Спал он крепко, но под утро приснилась ему баба Маня. Совсем молодая. Глазастая. Серьезная. Со спицами. И рядом с ней – старушка из кафе. Тоже совсем вроде и не старушка. Сидели они у окошка и вязали – одна носки, другая салфетку. А рядом сидела та, утрешняя, с авоськой, зелеными глазами вдаль глядела и яблоко грызла.
- Ну вот, вроде получилось, - сказала баба Маня.
- Завтра поглядим, – в тон ей отозвалась мисс Марпл.
- Теперь сам пускай! – фыркнула зеленоглазая.- Круг разорван, а дальше уже не наше дело.

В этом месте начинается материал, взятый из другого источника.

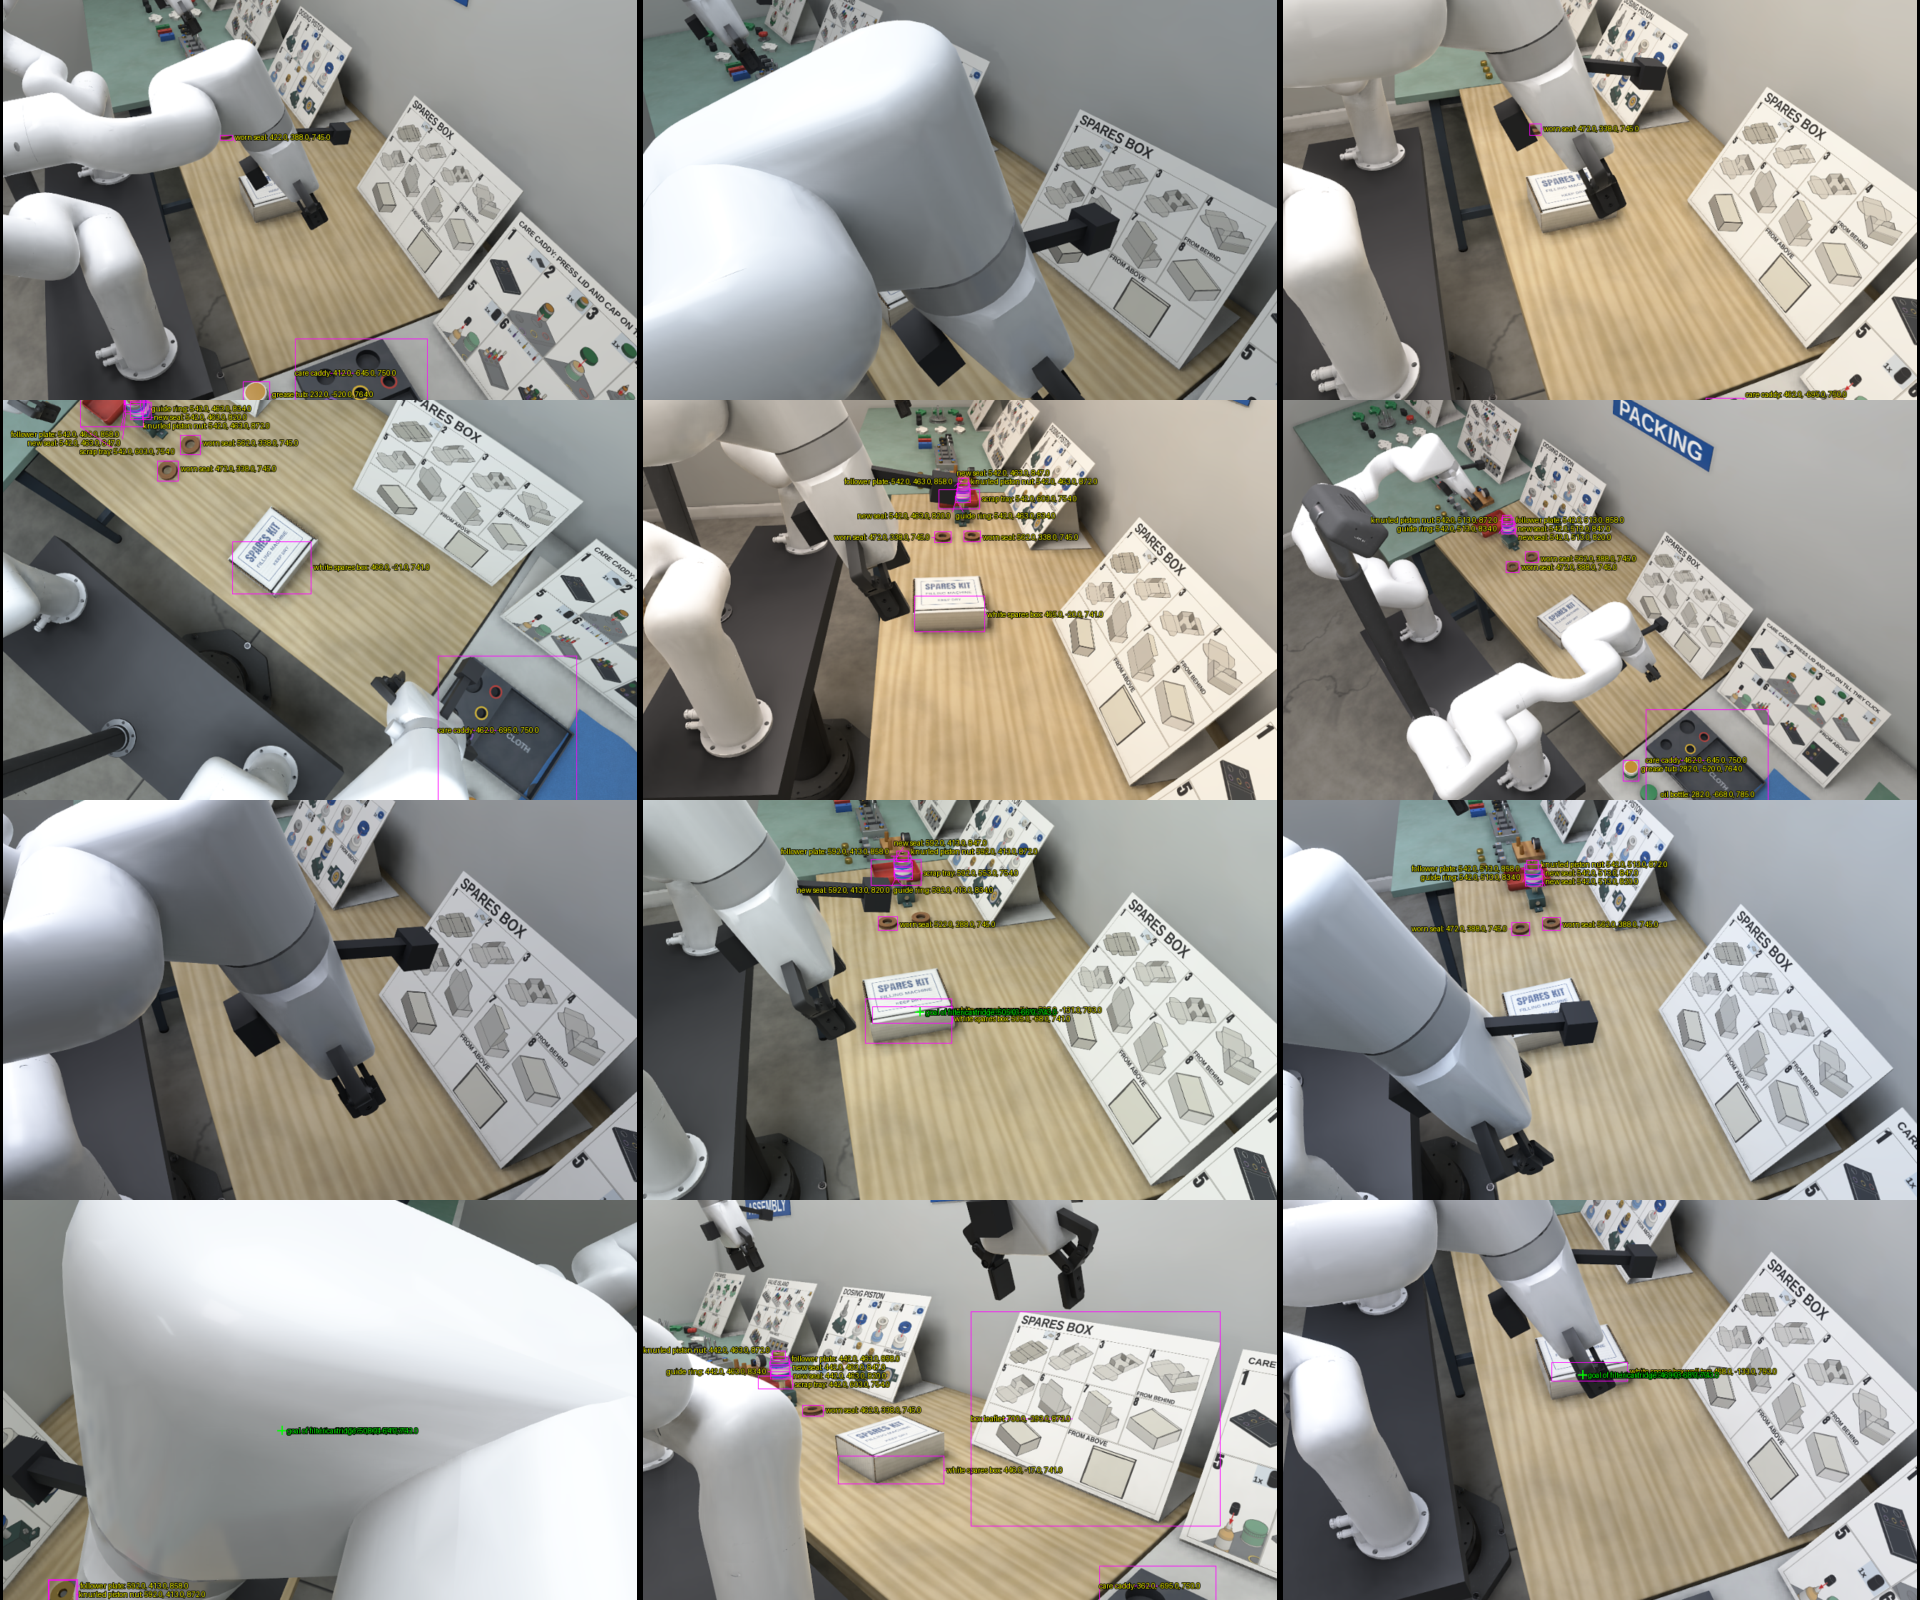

- Милая, вот вы как всегда, горячитесь.  Хороший ведь мальчик. Стихи вот записывать начал. Все образуется. - И они посмотрели на него через окошко, все вместе. Взгляды их переплелись, в оранжевом небе стал складываться причудливый узор, все завертелось, и он проснулся.
 

Странный сон какой. Повертел головой. Что снилось-то? Сейчас и не вспомнить. Парусник, вроде, самолет, гостиница какая-то захудалая… Ерунда. Встал. Побрился. Налил кофе  (кофеварка и не думала выпендриваться). Вышел на улицу. Вопреки привычке, задержался на крыльце. За ночь навалило снега. Прямо на  неопавшую листву. Деревья в снежных шапках с проглядывающей сквозь белое желтизной сверкали на солнце. Такой красоты он давно не видел. Но – надо спешить. Эту встречу провалить нельзя. Это миллионы. Это потом можно всю жизнь не работать. Хотя – чем и заниматься, если не работать? Машина завелась моментально. Но он медлил. Пару минут посидел, не двигаясь. Потом зачем-то сунул руку в карман. Нащупал какой-то клубок, тряпочку неизвестного происхождения, а на самом дне яблоко. Достал, задумчиво надкусил. Странное яблоко – настоящее, нежное, сочное, такие быстро портятся, и поэтому в магазины их не завозят. И припахивает медом. Нет, таволгой.  Таволгой. Таволгой. Он вышел из машины, глянул на небо. Синее, бледненькое, правда, какое-то, но вполне синее. И солнце имеется. Там, высоко. И снегом пахнет. Минуту постоял, потом заглушил мотор и решительно двинулся к трамвайной остановке.